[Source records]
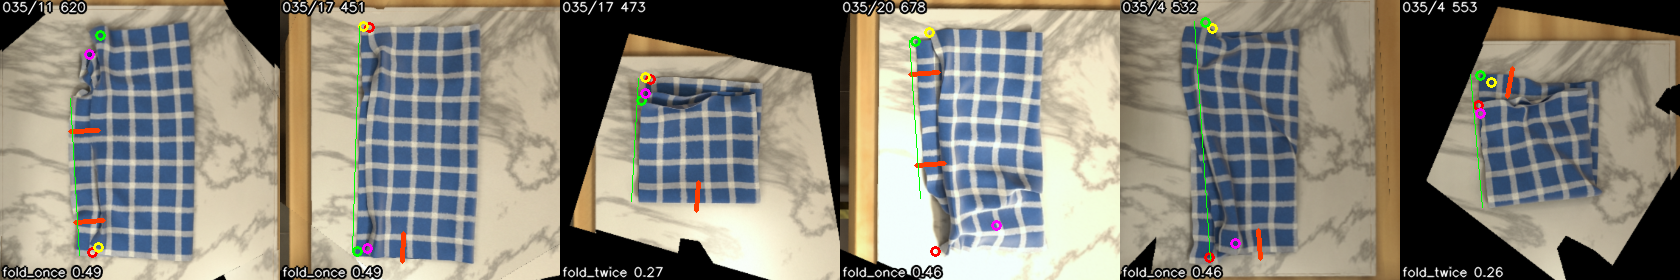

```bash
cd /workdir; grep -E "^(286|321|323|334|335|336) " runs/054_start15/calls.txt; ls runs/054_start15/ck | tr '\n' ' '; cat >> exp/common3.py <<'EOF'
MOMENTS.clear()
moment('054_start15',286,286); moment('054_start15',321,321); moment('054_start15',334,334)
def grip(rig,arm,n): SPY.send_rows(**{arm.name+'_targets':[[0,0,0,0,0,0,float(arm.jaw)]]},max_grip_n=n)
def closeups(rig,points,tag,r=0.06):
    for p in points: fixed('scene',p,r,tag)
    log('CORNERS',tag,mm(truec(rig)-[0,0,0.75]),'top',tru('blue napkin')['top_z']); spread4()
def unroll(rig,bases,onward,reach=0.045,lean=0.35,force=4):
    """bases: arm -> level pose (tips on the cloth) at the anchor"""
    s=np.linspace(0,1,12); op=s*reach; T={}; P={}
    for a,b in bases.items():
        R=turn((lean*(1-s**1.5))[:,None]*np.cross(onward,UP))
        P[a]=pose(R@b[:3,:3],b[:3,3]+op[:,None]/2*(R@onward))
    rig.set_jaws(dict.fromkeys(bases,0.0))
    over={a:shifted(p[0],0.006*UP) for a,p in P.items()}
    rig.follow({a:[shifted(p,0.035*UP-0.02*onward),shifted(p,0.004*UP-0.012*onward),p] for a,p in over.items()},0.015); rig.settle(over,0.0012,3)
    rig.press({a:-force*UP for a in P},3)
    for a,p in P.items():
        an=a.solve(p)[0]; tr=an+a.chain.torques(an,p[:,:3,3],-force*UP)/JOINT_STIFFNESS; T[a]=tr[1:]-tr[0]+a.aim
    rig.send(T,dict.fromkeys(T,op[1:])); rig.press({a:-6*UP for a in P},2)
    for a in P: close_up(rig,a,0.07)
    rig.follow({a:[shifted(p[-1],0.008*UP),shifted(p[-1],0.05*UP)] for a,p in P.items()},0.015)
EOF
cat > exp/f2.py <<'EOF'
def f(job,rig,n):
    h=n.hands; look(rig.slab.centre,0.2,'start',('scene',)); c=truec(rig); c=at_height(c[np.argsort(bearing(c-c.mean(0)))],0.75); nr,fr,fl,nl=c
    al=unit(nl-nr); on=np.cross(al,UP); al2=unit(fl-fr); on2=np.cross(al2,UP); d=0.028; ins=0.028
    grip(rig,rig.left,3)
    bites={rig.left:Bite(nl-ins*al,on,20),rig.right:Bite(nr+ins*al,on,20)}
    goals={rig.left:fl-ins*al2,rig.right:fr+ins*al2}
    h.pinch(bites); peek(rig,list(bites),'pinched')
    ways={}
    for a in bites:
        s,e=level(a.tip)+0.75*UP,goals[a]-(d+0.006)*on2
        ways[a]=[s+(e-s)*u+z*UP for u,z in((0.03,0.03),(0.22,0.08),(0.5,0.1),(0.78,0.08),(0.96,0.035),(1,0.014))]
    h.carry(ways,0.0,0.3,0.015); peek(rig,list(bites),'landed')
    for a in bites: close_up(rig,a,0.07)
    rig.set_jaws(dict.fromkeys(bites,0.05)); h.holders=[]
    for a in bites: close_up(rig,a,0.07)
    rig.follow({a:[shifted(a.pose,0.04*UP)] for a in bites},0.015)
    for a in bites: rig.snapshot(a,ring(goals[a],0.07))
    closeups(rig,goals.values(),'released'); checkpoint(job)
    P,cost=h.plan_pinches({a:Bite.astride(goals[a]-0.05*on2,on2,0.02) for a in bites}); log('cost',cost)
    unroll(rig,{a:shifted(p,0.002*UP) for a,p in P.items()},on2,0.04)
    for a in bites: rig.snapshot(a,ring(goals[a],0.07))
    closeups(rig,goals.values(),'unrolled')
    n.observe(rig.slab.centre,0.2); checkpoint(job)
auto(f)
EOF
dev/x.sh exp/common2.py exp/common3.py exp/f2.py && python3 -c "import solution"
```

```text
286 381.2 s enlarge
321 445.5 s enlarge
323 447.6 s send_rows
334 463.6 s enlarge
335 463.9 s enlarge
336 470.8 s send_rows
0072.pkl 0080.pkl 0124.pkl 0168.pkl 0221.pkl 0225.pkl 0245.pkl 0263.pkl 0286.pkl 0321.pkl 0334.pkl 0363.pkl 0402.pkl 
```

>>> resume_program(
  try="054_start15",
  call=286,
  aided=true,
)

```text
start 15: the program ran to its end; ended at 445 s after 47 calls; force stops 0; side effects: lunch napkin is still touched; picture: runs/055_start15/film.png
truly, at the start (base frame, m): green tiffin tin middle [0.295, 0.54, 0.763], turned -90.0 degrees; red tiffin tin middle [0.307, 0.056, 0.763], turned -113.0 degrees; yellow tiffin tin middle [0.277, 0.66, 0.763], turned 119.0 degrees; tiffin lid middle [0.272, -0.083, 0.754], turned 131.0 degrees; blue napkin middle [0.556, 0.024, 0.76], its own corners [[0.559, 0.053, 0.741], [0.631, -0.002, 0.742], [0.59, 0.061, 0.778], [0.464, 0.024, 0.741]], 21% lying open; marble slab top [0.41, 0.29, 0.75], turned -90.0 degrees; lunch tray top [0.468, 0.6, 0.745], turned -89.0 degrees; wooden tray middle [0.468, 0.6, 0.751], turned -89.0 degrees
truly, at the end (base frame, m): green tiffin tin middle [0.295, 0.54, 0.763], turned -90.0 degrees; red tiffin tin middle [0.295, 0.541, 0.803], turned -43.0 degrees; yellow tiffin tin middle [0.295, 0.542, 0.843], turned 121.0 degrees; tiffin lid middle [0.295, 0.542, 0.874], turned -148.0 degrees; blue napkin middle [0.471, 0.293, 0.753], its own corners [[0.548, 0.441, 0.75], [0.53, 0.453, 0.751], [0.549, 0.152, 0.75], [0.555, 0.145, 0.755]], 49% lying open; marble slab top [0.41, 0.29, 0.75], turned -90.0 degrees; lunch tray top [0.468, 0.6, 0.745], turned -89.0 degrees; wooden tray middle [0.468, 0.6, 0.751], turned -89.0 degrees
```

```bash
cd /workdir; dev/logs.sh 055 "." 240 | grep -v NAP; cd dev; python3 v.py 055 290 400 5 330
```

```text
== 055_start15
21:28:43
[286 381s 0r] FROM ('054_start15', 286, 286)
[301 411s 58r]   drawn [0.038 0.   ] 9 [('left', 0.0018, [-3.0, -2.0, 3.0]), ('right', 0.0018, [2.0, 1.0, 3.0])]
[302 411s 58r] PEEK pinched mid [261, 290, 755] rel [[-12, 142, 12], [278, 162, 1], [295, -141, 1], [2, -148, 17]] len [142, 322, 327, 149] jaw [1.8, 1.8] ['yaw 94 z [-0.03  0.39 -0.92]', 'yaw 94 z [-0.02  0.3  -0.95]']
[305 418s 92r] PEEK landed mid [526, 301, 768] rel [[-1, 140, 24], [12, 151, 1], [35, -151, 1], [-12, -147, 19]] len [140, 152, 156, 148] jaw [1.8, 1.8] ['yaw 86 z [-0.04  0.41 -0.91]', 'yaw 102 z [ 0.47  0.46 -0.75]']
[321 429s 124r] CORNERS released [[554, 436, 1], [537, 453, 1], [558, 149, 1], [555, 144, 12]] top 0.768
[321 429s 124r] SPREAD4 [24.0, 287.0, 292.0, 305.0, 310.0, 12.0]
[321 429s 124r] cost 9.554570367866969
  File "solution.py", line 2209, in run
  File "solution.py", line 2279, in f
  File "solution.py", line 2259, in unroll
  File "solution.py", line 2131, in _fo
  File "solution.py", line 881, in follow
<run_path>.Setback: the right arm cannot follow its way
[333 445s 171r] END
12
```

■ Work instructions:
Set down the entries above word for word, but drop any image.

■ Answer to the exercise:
```bash
cd /workdir; grep -E "^(286|321|323|334|335|336) " runs/054_start15/calls.txt; ls runs/054_start15/ck | tr '\n' ' '; cat >> exp/common3.py <<'EOF'
MOMENTS.clear()
moment('054_start15',286,286); moment('054_start15',321,321); moment('054_start15',334,334)
def grip(rig,arm,n): SPY.send_rows(**{arm.name+'_targets':[[0,0,0,0,0,0,float(arm.jaw)]]},max_grip_n=n)
def closeups(rig,points,tag,r=0.06):
    for p in points: fixed('scene',p,r,tag)
    log('CORNERS',tag,mm(truec(rig)-[0,0,0.75]),'top',tru('blue napkin')['top_z']); spread4()
def unroll(rig,bases,onward,reach=0.045,lean=0.35,force=4):
    """bases: arm -> level pose (tips on the cloth) at the anchor"""
    s=np.linspace(0,1,12); op=s*reach; T={}; P={}
    for a,b in bases.items():
        R=turn((lean*(1-s**1.5))[:,None]*np.cross(onward,UP))
        P[a]=pose(R@b[:3,:3],b[:3,3]+op[:,None]/2*(R@onward))
    rig.set_jaws(dict.fromkeys(bases,0.0))
    over={a:shifted(p[0],0.006*UP) for a,p in P.items()}
    rig.follow({a:[shifted(p,0.035*UP-0.02*onward),shifted(p,0.004*UP-0.012*onward),p] for a,p in over.items()},0.015); rig.settle(over,0.0012,3)
    rig.press({a:-force*UP for a in P},3)
    for a,p in P.items():
        an=a.solve(p)[0]; tr=an+a.chain.torques(an,p[:,:3,3],-force*UP)/JOINT_STIFFNESS; T[a]=tr[1:]-tr[0]+a.aim
    rig.send(T,dict.fromkeys(T,op[1:])); rig.press({a:-6*UP for a in P},2)
    for a in P: close_up(rig,a,0.07)
    rig.follow({a:[shifted(p[-1],0.008*UP),shifted(p[-1],0.05*UP)] for a,p in P.items()},0.015)
EOF
cat > exp/f2.py <<'EOF'
def f(job,rig,n):
    h=n.hands; look(rig.slab.centre,0.2,'start',('scene',)); c=truec(rig); c=at_height(c[np.argsort(bearing(c-c.mean(0)))],0.75); nr,fr,fl,nl=c
    al=unit(nl-nr); on=np.cross(al,UP); al2=unit(fl-fr); on2=np.cross(al2,UP); d=0.028; ins=0.028
    grip(rig,rig.left,3)
    bites={rig.left:Bite(nl-ins*al,on,20),rig.right:Bite(nr+ins*al,on,20)}
    goals={rig.left:fl-ins*al2,rig.right:fr+ins*al2}
    h.pinch(bites); peek(rig,list(bites),'pinched')
    ways={}
    for a in bites:
        s,e=level(a.tip)+0.75*UP,goals[a]-(d+0.006)*on2
        ways[a]=[s+(e-s)*u+z*UP for u,z in((0.03,0.03),(0.22,0.08),(0.5,0.1),(0.78,0.08),(0.96,0.035),(1,0.014))]
    h.carry(ways,0.0,0.3,0.015); peek(rig,list(bites),'landed')
    for a in bites: close_up(rig,a,0.07)
    rig.set_jaws(dict.fromkeys(bites,0.05)); h.holders=[]
    for a in bites: close_up(rig,a,0.07)
    rig.follow({a:[shifted(a.pose,0.04*UP)] for a in bites},0.015)
    for a in bites: rig.snapshot(a,ring(goals[a],0.07))
    closeups(rig,goals.values(),'released'); checkpoint(job)
    P,cost=h.plan_pinches({a:Bite.astride(goals[a]-0.05*on2,on2,0.02) for a in bites}); log('cost',cost)
    unroll(rig,{a:shifted(p,0.002*UP) for a,p in P.items()},on2,0.04)
    for a in bites: rig.snapshot(a,ring(goals[a],0.07))
    closeups(rig,goals.values(),'unrolled')
    n.observe(rig.slab.centre,0.2); checkpoint(job)
auto(f)
EOF
dev/x.sh exp/common2.py exp/common3.py exp/f2.py && python3 -c "import solution"
```

```text
286 381.2 s enlarge
321 445.5 s enlarge
323 447.6 s send_rows
334 463.6 s enlarge
335 463.9 s enlarge
336 470.8 s send_rows
0072.pkl 0080.pkl 0124.pkl 0168.pkl 0221.pkl 0225.pkl 0245.pkl 0263.pkl 0286.pkl 0321.pkl 0334.pkl 0363.pkl 0402.pkl 
```

>>> resume_program(
  try="054_start15",
  call=286,
  aided=true,
)

```text
start 15: the program ran to its end; ended at 445 s after 47 calls; force stops 0; side effects: lunch napkin is still touched; picture: runs/055_start15/film.png
truly, at the start (base frame, m): green tiffin tin middle [0.295, 0.54, 0.763], turned -90.0 degrees; red tiffin tin middle [0.307, 0.056, 0.763], turned -113.0 degrees; yellow tiffin tin middle [0.277, 0.66, 0.763], turned 119.0 degrees; tiffin lid middle [0.272, -0.083, 0.754], turned 131.0 degrees; blue napkin middle [0.556, 0.024, 0.76], its own corners [[0.559, 0.053, 0.741], [0.631, -0.002, 0.742], [0.59, 0.061, 0.778], [0.464, 0.024, 0.741]], 21% lying open; marble slab top [0.41, 0.29, 0.75], turned -90.0 degrees; lunch tray top [0.468, 0.6, 0.745], turned -89.0 degrees; wooden tray middle [0.468, 0.6, 0.751], turned -89.0 degrees
truly, at the end (base frame, m): green tiffin tin middle [0.295, 0.54, 0.763], turned -90.0 degrees; red tiffin tin middle [0.295, 0.541, 0.803], turned -43.0 degrees; yellow tiffin tin middle [0.295, 0.542, 0.843], turned 121.0 degrees; tiffin lid middle [0.295, 0.542, 0.874], turned -148.0 degrees; blue napkin middle [0.471, 0.293, 0.753], its own corners [[0.548, 0.441, 0.75], [0.53, 0.453, 0.751], [0.549, 0.152, 0.75], [0.555, 0.145, 0.755]], 49% lying open; marble slab top [0.41, 0.29, 0.75], turned -90.0 degrees; lunch tray top [0.468, 0.6, 0.745], turned -89.0 degrees; wooden tray middle [0.468, 0.6, 0.751], turned -89.0 degrees
```

```bash
cd /workdir; dev/logs.sh 055 "." 240 | grep -v NAP; cd dev; python3 v.py 055 290 400 5 330
```

```text
== 055_start15
21:28:43
[286 381s 0r] FROM ('054_start15', 286, 286)
[301 411s 58r]   drawn [0.038 0.   ] 9 [('left', 0.0018, [-3.0, -2.0, 3.0]), ('right', 0.0018, [2.0, 1.0, 3.0])]
[302 411s 58r] PEEK pinched mid [261, 290, 755] rel [[-12, 142, 12], [278, 162, 1], [295, -141, 1], [2, -148, 17]] len [142, 322, 327, 149] jaw [1.8, 1.8] ['yaw 94 z [-0.03  0.39 -0.92]', 'yaw 94 z [-0.02  0.3  -0.95]']
[305 418s 92r] PEEK landed mid [526, 301, 768] rel [[-1, 140, 24], [12, 151, 1], [35, -151, 1], [-12, -147, 19]] len [140, 152, 156, 148] jaw [1.8, 1.8] ['yaw 86 z [-0.04  0.41 -0.91]', 'yaw 102 z [ 0.47  0.46 -0.75]']
[321 429s 124r] CORNERS released [[554, 436, 1], [537, 453, 1], [558, 149, 1], [555, 144, 12]] top 0.768
[321 429s 124r] SPREAD4 [24.0, 287.0, 292.0, 305.0, 310.0, 12.0]
[321 429s 124r] cost 9.554570367866969
  File "solution.py", line 2209, in run
  File "solution.py", line 2279, in f
  File "solution.py", line 2259, in unroll
  File "solution.py", line 2131, in _fo
  File "solution.py", line 881, in follow
<run_path>.Setback: the right arm cannot follow its way
[333 445s 171r] END
12
```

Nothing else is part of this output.